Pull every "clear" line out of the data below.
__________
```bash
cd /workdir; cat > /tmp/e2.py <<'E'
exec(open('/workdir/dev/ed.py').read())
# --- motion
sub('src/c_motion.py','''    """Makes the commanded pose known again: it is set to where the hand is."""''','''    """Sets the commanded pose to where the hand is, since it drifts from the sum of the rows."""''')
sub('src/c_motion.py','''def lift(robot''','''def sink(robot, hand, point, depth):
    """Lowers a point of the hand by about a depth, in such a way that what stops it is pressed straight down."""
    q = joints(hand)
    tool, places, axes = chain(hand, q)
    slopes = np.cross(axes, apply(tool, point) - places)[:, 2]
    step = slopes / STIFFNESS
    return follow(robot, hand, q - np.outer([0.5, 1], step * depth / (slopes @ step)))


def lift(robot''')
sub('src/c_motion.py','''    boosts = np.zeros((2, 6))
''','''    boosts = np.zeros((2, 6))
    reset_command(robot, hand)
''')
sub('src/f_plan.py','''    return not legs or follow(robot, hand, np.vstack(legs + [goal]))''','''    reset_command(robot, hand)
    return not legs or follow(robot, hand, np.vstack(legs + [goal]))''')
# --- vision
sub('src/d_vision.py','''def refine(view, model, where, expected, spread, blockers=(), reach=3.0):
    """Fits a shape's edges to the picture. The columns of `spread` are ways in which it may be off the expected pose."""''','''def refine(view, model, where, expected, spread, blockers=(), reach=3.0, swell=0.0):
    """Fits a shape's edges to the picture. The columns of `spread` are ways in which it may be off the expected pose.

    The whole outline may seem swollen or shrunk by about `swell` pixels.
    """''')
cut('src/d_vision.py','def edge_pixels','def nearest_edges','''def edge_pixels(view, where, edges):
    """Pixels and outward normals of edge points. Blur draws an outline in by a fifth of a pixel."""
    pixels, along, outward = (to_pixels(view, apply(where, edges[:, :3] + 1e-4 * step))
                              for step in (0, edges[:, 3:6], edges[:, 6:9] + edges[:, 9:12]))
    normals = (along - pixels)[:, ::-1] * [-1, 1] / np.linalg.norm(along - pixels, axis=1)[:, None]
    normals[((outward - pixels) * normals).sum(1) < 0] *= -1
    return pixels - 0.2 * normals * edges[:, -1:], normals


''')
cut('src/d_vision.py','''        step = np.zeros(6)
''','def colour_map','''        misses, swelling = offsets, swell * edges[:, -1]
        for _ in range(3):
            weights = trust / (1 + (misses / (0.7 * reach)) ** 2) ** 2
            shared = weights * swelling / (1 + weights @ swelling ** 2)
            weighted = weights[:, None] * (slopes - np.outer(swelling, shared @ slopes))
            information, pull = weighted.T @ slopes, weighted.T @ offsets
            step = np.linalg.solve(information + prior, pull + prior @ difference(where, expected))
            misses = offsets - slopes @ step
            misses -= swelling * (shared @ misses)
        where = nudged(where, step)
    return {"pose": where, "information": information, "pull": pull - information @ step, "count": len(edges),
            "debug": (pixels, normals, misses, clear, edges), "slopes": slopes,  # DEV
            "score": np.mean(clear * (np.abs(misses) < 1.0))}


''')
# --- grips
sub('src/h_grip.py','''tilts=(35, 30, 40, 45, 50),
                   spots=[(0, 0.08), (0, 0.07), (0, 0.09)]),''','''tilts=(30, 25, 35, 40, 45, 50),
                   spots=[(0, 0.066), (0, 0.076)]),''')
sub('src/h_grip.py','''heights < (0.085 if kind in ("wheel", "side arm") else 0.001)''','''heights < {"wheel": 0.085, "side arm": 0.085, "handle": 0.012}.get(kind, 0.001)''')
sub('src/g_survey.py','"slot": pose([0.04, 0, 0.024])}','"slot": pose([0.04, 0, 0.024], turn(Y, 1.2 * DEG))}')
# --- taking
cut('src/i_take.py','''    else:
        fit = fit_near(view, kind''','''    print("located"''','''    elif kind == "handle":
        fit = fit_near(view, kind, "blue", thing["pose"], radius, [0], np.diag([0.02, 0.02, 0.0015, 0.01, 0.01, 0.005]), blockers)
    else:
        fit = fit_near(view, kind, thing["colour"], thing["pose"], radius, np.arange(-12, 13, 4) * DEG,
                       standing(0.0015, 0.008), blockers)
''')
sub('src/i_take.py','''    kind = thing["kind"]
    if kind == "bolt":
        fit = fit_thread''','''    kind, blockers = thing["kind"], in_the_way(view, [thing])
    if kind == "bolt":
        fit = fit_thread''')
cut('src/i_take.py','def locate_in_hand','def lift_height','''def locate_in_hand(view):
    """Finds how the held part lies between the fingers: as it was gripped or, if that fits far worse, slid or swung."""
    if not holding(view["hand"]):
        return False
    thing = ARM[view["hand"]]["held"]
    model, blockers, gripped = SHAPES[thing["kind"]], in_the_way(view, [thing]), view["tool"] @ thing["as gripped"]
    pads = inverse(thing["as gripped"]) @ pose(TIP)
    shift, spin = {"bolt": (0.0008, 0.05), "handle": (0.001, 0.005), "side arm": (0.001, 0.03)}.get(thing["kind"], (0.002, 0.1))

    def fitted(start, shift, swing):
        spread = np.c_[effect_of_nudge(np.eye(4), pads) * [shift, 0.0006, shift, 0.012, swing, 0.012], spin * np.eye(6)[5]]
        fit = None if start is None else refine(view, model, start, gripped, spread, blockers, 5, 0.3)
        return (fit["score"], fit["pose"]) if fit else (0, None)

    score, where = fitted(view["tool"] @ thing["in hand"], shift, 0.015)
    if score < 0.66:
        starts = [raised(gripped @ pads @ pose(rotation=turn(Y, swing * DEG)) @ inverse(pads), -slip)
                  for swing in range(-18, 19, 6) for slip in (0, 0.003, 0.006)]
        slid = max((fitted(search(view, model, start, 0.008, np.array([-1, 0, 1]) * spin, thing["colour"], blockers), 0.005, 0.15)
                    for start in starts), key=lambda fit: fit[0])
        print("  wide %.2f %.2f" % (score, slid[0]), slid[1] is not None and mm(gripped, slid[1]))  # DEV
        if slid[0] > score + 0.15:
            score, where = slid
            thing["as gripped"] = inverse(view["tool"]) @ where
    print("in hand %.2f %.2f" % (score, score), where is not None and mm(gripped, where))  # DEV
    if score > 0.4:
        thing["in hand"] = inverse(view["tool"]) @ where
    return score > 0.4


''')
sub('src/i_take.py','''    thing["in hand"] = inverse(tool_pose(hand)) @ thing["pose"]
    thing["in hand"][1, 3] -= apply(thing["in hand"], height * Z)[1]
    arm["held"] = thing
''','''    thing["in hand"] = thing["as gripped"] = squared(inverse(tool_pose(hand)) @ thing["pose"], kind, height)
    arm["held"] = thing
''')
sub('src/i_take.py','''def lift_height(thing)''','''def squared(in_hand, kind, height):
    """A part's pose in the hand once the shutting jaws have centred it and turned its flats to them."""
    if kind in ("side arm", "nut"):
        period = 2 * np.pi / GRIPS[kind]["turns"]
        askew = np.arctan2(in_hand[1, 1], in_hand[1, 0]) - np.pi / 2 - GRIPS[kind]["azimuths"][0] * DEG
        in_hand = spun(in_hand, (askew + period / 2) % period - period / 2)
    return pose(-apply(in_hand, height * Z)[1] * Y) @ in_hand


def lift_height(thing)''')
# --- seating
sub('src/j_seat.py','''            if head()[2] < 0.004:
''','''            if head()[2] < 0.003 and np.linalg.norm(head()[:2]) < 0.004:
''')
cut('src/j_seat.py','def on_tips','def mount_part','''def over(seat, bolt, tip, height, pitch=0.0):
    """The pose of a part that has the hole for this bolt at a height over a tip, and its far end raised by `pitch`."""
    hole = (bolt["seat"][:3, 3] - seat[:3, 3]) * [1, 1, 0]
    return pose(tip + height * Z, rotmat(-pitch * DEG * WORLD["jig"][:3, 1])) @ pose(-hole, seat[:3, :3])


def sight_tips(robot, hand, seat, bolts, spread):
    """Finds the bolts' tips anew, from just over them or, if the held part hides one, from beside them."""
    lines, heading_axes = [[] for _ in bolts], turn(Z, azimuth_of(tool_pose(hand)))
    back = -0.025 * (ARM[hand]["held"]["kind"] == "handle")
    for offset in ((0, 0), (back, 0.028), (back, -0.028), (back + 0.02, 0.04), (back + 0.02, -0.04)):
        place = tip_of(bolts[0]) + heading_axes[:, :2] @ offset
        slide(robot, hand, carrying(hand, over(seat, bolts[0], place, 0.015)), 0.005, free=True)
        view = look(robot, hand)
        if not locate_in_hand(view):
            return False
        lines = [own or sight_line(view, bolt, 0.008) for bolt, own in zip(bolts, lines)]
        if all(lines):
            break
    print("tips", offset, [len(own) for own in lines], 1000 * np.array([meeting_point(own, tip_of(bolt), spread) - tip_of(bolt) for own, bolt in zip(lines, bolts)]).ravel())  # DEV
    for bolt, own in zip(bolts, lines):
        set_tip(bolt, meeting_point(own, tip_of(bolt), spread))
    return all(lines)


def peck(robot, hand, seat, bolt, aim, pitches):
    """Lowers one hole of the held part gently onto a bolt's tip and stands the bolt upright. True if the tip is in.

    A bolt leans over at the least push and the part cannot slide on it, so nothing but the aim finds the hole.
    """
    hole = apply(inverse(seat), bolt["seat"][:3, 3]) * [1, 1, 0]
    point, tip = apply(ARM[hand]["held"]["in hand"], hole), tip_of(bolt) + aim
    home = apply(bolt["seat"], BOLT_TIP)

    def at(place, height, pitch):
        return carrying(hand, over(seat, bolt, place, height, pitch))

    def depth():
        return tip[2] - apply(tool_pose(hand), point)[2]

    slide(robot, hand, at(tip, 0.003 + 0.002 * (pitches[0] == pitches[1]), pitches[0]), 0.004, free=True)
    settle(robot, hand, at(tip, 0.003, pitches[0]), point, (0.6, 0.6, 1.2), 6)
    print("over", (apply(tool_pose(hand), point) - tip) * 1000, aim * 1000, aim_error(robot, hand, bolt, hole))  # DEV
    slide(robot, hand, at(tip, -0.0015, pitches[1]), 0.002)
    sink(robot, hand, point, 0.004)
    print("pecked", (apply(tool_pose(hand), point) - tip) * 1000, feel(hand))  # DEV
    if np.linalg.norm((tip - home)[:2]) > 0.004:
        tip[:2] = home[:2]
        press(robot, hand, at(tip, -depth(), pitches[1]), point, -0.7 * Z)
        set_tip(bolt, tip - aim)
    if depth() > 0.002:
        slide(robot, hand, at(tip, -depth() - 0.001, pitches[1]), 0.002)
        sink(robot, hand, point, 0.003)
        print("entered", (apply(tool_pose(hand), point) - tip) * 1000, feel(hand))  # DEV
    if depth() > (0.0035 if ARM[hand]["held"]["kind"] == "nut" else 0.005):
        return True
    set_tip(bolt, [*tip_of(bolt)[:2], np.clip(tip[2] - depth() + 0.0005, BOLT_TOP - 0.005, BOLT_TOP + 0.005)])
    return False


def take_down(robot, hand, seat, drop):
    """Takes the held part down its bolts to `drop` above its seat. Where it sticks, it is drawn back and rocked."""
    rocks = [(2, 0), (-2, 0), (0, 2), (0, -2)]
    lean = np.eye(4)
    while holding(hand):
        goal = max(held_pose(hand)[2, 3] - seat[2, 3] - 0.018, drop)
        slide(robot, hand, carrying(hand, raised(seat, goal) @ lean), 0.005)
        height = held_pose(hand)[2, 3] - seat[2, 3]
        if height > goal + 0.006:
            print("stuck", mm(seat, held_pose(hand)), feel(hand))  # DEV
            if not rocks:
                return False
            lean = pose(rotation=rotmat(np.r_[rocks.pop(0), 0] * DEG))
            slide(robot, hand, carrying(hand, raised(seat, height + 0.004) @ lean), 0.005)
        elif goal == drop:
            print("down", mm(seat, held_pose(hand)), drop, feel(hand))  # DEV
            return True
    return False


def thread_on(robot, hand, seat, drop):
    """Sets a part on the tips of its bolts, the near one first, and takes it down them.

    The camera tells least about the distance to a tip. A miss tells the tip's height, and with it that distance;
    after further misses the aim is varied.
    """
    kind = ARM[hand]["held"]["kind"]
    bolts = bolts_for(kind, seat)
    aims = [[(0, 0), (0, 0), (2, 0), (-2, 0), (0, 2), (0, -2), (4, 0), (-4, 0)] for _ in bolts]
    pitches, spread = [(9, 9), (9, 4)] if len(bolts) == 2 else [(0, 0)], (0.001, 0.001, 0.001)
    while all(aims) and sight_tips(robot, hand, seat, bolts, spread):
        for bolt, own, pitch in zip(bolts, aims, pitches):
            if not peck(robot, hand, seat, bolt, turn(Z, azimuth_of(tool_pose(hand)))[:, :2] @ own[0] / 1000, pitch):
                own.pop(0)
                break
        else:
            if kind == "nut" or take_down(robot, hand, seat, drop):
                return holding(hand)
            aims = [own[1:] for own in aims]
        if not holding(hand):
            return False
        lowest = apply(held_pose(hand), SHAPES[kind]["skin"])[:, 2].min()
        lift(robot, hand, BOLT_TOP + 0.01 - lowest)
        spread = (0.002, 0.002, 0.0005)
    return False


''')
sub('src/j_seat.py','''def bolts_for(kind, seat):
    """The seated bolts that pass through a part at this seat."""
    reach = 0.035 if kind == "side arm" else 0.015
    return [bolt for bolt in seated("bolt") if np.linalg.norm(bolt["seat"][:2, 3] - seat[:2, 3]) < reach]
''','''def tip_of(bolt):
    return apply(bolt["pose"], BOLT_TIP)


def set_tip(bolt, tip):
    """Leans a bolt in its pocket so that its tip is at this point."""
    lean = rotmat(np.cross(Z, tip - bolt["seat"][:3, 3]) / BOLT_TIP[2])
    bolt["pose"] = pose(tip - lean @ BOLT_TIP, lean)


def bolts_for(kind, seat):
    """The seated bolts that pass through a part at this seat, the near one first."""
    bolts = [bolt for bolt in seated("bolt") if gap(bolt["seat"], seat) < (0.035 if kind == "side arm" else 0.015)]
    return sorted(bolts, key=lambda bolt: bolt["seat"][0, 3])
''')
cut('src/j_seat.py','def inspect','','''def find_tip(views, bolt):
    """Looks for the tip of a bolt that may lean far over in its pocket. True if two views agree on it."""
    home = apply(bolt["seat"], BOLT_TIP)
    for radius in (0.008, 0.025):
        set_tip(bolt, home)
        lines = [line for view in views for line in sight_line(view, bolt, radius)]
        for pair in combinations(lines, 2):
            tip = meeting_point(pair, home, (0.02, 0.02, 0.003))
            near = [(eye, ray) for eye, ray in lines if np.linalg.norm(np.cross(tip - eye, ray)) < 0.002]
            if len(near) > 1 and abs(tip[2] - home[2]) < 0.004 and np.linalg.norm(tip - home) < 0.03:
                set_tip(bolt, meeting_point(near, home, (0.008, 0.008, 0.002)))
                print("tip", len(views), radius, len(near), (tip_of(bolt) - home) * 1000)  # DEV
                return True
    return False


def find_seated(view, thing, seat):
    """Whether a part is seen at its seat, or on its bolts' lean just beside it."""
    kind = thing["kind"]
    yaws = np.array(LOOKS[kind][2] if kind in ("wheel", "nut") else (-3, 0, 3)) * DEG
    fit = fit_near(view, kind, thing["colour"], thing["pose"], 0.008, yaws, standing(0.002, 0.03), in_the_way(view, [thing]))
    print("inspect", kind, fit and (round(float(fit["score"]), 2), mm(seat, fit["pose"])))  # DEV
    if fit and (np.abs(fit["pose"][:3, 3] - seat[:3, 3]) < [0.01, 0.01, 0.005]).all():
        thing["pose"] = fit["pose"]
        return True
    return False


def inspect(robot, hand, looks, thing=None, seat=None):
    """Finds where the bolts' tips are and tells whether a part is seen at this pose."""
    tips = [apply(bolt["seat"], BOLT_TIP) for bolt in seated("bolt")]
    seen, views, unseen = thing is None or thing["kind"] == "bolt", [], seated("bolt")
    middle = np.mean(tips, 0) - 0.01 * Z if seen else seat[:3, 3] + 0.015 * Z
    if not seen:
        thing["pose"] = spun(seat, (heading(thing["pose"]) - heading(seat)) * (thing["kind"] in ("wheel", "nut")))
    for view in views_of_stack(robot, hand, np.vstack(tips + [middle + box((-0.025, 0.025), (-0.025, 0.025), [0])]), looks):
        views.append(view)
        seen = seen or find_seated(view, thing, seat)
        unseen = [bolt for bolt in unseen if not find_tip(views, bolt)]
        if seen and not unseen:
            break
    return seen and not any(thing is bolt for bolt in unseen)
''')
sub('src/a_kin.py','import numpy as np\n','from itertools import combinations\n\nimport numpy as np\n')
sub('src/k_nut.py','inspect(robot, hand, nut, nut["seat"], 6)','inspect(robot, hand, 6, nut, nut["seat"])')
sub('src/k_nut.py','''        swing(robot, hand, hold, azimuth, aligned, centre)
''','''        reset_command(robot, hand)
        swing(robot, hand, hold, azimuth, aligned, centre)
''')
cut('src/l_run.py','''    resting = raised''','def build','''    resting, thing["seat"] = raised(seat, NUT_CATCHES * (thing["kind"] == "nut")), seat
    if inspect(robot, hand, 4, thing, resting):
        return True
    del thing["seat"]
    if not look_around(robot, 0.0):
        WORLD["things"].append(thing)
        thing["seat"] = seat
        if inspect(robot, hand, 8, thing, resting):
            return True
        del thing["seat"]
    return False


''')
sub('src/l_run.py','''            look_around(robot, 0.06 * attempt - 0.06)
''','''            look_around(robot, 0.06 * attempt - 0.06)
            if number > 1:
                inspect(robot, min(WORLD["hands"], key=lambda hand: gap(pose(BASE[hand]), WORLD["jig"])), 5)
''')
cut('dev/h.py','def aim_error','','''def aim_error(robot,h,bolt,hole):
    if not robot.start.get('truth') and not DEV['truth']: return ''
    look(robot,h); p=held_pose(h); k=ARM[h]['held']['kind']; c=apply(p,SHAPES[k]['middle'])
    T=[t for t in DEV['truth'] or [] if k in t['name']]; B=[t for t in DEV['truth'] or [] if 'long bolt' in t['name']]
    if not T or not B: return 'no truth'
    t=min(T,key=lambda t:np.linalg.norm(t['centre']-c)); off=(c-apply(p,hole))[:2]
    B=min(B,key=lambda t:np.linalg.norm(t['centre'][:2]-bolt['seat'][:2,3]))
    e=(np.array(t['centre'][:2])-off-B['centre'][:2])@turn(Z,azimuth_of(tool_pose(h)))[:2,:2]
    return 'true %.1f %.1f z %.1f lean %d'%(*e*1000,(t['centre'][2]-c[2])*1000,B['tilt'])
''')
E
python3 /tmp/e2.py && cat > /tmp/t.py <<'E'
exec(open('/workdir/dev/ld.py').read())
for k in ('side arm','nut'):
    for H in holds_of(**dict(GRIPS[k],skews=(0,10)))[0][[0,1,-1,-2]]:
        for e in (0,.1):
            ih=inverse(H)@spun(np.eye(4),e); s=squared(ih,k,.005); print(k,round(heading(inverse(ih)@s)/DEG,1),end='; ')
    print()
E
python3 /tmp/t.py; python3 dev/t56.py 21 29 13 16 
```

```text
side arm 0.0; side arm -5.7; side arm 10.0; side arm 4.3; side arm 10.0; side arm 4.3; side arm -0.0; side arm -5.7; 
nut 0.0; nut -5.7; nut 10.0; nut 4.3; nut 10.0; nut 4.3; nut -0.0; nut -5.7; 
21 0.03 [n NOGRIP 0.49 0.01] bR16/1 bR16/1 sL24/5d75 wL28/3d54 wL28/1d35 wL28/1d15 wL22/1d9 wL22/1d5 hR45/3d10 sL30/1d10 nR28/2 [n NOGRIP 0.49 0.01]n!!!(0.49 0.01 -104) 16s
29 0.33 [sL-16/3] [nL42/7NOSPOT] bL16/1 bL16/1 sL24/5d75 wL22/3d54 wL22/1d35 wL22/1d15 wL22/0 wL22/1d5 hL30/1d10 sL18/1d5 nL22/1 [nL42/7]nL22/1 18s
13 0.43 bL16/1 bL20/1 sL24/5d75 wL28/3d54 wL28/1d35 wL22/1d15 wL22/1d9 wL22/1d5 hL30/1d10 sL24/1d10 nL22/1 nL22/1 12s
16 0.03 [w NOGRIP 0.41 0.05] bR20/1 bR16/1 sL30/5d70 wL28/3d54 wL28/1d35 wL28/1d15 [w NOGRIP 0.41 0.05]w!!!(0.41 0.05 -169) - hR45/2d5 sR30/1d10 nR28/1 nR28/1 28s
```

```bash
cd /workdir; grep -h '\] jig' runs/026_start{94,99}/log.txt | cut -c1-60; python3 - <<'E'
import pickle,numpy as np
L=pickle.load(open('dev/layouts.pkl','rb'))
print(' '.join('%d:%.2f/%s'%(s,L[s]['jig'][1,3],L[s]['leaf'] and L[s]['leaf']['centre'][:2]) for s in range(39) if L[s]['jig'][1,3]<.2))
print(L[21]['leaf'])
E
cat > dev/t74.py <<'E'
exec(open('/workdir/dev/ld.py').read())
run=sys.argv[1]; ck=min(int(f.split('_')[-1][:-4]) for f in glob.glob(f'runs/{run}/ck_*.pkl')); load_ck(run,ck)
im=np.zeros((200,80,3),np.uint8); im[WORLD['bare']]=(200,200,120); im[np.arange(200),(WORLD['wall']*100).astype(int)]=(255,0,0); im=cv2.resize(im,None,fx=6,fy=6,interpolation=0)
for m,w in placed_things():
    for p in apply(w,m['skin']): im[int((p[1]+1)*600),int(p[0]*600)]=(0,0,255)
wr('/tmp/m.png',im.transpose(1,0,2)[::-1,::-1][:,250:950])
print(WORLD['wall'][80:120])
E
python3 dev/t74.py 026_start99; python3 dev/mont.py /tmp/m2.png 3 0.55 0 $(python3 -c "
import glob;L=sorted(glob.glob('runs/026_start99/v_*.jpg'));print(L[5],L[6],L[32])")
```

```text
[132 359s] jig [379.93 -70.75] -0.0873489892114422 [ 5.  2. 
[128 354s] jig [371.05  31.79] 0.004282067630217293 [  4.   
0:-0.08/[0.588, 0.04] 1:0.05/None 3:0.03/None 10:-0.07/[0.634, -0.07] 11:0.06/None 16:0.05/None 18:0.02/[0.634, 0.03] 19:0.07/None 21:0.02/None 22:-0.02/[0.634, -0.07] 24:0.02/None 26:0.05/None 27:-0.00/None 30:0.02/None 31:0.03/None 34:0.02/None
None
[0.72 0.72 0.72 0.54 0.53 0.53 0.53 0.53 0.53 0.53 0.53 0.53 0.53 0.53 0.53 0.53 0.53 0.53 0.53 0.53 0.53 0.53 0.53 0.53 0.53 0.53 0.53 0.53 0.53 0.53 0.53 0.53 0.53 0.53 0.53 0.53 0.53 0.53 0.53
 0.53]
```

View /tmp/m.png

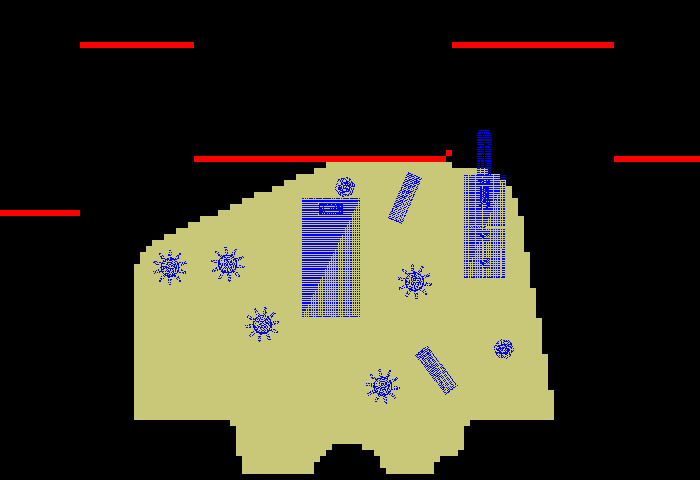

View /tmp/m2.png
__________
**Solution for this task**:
            "debug": (pixels, normals, misses, clear, edges), "slopes": slopes,  # DEV
            "score": np.mean(clear * (np.abs(misses) < 1.0))}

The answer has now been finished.